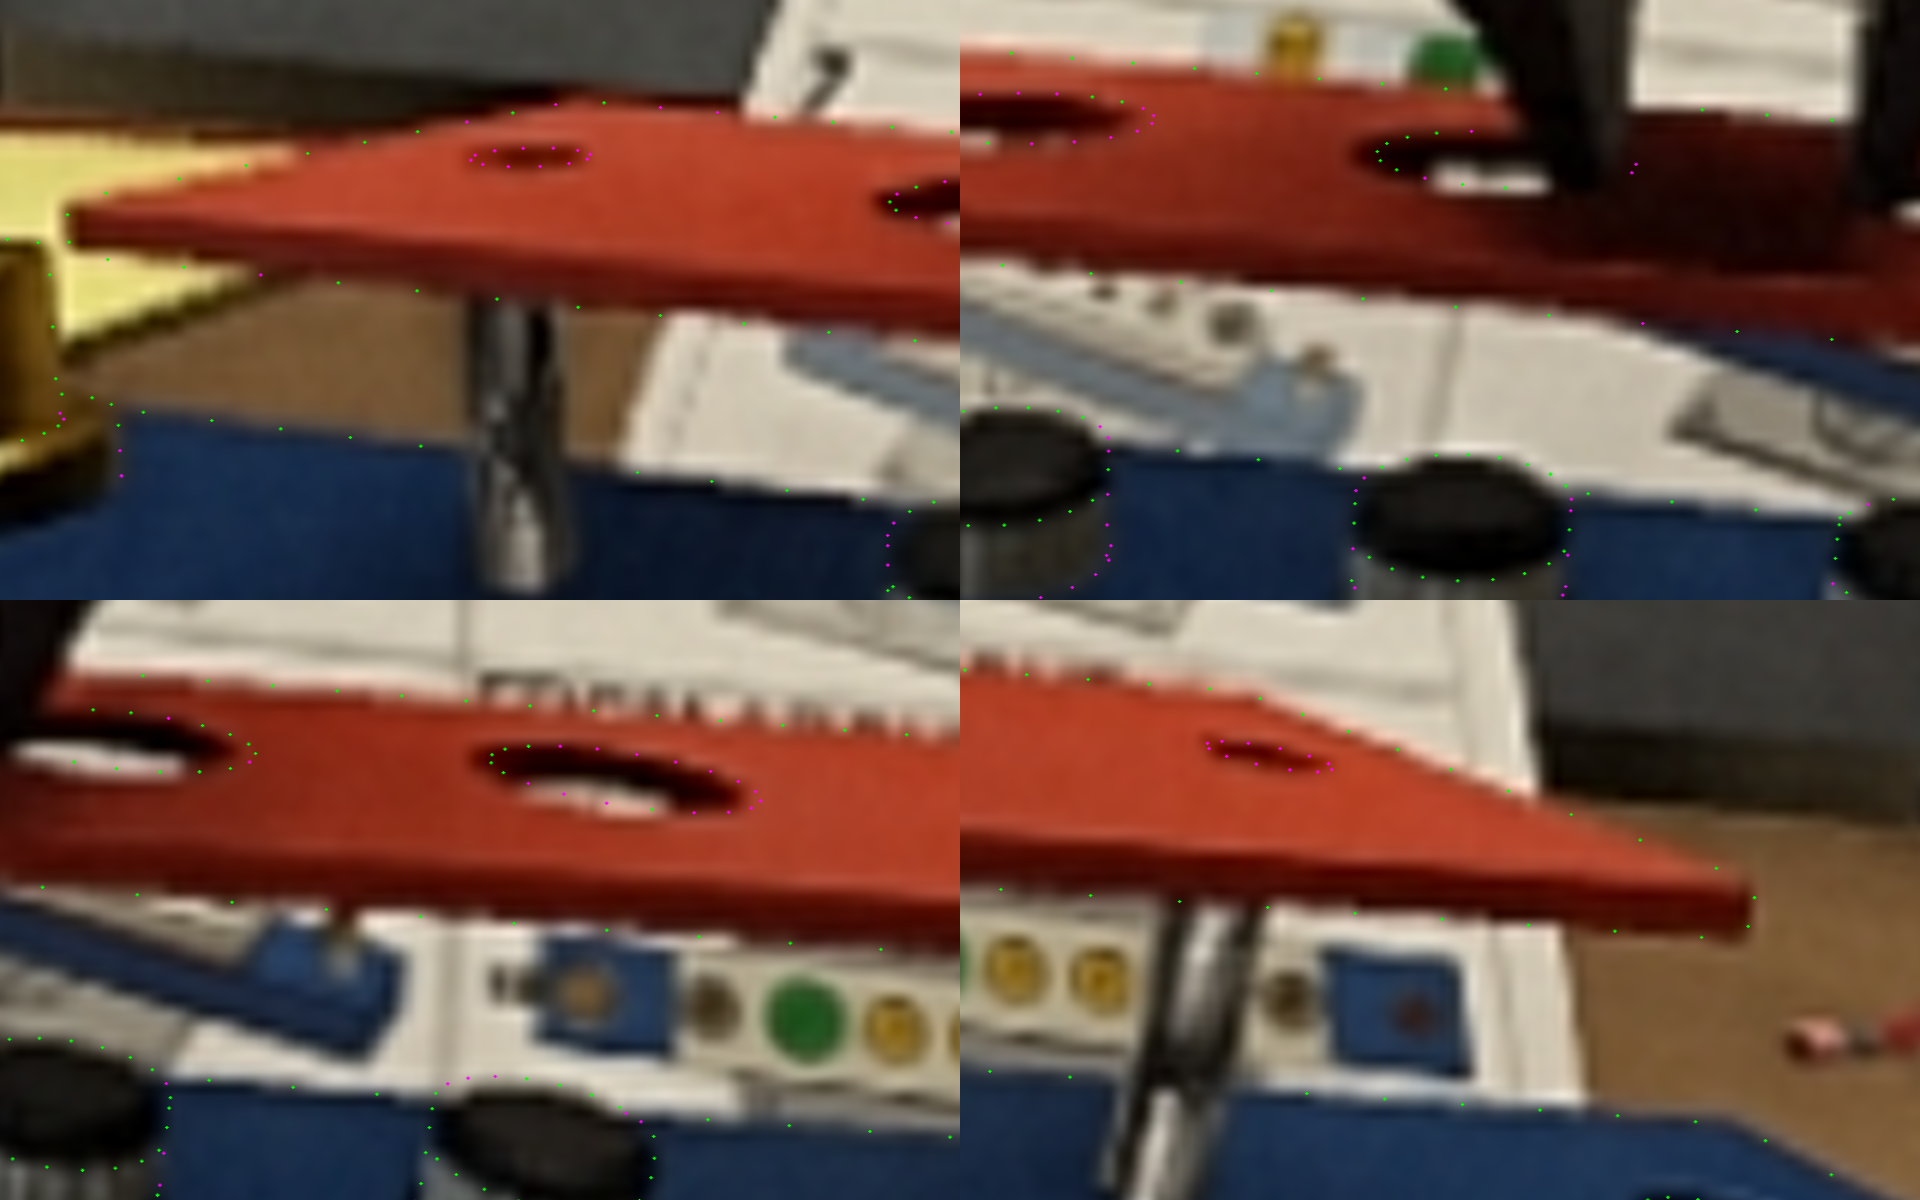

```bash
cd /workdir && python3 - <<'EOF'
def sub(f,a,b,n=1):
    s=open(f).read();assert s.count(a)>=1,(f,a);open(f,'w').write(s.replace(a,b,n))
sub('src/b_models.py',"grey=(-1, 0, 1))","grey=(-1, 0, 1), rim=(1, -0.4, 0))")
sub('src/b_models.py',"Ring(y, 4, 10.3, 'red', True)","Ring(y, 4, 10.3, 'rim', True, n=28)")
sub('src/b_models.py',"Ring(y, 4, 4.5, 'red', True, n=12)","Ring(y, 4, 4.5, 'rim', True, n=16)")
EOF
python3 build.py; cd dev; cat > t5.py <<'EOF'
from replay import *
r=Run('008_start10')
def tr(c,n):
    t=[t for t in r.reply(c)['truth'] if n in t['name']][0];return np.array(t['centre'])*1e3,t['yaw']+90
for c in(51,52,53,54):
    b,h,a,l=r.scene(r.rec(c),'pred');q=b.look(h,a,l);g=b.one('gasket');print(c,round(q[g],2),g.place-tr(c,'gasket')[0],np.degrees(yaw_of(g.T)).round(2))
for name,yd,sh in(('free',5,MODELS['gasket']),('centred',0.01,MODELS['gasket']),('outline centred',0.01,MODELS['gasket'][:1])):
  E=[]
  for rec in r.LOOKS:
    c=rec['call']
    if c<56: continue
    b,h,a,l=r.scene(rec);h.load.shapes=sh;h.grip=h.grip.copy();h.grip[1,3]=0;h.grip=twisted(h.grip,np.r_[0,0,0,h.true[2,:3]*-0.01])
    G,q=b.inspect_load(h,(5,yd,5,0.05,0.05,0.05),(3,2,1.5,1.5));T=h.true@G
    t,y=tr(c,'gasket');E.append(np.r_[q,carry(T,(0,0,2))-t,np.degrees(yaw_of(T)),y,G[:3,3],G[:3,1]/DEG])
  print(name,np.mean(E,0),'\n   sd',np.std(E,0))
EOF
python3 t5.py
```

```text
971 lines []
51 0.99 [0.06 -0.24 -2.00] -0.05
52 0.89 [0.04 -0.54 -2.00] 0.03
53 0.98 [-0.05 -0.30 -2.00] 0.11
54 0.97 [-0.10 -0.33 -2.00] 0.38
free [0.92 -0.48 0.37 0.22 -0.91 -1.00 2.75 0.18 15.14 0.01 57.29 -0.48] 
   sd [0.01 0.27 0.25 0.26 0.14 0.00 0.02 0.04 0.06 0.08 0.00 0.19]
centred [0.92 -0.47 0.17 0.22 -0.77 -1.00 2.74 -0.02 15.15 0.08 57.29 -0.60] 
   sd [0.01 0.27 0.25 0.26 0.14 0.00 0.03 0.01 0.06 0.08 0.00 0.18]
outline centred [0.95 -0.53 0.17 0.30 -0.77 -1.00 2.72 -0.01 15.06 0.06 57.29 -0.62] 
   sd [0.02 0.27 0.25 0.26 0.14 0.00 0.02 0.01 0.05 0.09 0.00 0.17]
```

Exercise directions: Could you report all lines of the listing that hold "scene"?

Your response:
    b,h,a,l=r.scene(r.rec(c),'pred');q=b.look(h,a,l);g=b.one('gasket');print(c,round(q[g],2),g.place-tr(c,'gasket')[0],np.degrees(yaw_of(g.T)).round(2))
    b,h,a,l=r.scene(rec);h.load.shapes=sh;h.grip=h.grip.copy();h.grip[1,3]=0;h.grip=twisted(h.grip,np.r_[0,0,0,h.true[2,:3]*-0.01])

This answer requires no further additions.